An interesting piece of data came from my mother, who apparently is the only person in my family, myself included, with the stones to stare at their shot. Apparently she noted her needle was very lightly filled. Not knowing the size of the needle and how much they're supposed to inject you when having a second AZ shot, I can't speak for whether it was the correct dosage, but it brings to light some fuckery I could not have considered on part of the state/the attendings.

I'm getting mine on saturday let's gooooooo!
 
So much to unpack here... it's amazing.

  1. This once again shows the dangers of science via tweet.
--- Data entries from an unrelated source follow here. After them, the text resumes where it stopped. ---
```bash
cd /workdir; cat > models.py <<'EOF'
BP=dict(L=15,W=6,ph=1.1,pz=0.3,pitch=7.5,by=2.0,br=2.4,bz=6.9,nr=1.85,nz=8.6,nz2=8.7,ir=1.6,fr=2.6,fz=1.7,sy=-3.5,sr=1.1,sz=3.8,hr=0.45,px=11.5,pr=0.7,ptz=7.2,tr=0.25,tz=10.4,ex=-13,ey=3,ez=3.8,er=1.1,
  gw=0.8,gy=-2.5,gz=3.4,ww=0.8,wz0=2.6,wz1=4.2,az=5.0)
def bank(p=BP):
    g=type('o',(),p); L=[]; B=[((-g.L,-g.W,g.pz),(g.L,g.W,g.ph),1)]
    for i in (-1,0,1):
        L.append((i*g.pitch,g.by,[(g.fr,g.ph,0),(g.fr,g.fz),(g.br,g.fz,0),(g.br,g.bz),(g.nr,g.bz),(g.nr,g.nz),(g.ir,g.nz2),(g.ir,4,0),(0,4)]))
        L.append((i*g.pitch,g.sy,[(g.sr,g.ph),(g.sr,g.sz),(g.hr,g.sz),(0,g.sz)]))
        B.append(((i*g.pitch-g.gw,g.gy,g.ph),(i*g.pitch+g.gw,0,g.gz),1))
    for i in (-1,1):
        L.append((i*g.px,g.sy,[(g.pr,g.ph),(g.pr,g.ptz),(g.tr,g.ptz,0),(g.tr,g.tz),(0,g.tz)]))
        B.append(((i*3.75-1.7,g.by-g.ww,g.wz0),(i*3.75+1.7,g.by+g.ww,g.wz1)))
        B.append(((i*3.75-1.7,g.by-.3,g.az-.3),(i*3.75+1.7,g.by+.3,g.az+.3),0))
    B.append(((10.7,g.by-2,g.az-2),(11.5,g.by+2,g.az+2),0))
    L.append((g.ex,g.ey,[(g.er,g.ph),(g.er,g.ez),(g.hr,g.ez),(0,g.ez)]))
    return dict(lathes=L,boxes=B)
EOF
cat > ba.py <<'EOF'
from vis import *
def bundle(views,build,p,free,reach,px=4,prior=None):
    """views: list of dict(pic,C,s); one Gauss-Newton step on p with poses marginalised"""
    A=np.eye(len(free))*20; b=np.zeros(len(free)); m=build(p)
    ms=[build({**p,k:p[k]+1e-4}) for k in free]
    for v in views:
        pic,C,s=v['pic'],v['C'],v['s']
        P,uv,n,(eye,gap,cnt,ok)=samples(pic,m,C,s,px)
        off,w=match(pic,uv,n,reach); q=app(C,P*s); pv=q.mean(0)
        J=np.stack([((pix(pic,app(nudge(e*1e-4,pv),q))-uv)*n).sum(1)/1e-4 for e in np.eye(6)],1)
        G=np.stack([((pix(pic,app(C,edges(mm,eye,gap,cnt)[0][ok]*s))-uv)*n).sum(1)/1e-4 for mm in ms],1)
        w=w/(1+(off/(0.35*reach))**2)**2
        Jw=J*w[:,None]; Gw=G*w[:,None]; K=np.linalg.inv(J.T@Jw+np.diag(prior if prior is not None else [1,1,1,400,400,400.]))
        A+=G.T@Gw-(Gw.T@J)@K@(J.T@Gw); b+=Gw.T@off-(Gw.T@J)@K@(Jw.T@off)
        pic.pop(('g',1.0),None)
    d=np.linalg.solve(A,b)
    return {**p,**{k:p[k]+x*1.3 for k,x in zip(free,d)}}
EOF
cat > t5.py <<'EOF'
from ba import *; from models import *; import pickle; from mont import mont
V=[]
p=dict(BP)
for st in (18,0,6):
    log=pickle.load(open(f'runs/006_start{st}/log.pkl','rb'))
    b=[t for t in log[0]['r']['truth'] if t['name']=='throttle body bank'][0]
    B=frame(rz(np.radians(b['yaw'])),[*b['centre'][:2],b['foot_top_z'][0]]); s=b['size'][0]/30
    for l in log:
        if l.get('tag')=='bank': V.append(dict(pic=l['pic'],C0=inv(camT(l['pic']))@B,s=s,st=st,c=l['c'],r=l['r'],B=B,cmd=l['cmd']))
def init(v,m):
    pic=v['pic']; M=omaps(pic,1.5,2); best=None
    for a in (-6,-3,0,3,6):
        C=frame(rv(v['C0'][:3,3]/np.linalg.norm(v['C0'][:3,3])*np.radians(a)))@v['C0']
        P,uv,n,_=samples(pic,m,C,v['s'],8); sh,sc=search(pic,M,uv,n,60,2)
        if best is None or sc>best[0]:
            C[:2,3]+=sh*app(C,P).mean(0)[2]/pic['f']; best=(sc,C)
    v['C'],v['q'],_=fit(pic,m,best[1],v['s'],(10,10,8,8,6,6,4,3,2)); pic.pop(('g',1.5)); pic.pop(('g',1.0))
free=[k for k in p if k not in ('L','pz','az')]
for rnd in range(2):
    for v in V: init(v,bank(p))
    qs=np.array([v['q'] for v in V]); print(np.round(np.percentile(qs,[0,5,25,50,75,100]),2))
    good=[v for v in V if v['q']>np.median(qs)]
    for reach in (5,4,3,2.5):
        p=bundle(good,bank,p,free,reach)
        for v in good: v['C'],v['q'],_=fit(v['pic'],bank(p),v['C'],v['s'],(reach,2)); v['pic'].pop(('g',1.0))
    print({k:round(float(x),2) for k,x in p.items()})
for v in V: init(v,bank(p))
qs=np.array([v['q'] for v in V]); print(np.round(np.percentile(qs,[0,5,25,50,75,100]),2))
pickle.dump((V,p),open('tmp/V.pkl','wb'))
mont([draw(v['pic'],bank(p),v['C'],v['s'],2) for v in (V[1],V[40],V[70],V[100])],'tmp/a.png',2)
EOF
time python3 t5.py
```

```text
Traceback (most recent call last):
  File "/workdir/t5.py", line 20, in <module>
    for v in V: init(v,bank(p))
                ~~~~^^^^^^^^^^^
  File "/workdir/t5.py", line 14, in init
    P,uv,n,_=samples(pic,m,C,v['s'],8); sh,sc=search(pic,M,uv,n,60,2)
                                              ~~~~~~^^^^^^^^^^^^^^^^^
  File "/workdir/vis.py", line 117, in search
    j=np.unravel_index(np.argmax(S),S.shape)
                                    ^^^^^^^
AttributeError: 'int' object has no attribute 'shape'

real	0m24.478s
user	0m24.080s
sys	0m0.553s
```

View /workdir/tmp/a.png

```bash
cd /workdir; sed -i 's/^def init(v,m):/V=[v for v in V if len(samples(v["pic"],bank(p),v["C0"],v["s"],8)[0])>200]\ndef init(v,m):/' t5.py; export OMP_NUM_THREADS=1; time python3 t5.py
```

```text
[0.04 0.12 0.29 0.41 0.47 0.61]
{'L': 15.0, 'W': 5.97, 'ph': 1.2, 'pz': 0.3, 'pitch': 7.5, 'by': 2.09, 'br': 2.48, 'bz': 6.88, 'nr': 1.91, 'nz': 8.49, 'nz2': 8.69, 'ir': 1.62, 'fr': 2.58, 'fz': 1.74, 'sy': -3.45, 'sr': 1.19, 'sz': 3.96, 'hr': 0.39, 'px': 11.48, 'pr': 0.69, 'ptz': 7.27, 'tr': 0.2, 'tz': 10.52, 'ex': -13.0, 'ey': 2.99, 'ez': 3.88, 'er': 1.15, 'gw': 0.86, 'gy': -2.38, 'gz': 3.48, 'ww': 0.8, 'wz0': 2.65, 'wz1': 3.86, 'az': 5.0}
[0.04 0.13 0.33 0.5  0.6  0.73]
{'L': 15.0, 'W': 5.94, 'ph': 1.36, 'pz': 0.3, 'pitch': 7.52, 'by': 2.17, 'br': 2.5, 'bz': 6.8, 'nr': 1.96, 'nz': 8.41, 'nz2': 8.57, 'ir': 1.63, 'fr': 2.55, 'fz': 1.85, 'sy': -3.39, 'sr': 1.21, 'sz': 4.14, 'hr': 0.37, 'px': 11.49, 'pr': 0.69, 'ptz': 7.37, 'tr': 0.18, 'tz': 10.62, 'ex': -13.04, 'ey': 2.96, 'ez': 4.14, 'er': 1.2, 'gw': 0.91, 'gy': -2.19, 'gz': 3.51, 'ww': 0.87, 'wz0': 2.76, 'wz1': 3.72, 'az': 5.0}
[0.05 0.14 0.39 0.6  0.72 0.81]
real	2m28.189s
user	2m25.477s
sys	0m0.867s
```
The professor @jack_christie linked oversimplified the situation in order to fit his own, liberal covid angst touting, narrative.
    EDIT: In fact Prof. Jha is not biased if you read his whole timeline. His point is "mass events during a pandemic require a combination of vaccination and testing." We only got linked a very biased selection of tweets.

No I just linked to Prof Jha's thread and the article referenced.

And no, Prof Jha wasn't dishonest.

WTF - "very biased selection of tweets."
 
No I just linked to Prof Jha's thread and the article referenced.

And no, Prof Jha wasn't dishonest.

WTF - "very biased selection of tweets."
Sorry,but Jha's summary is "we can hold events if we vaccinate and test". That's not the gist of your post, but let's not discuss semantics here.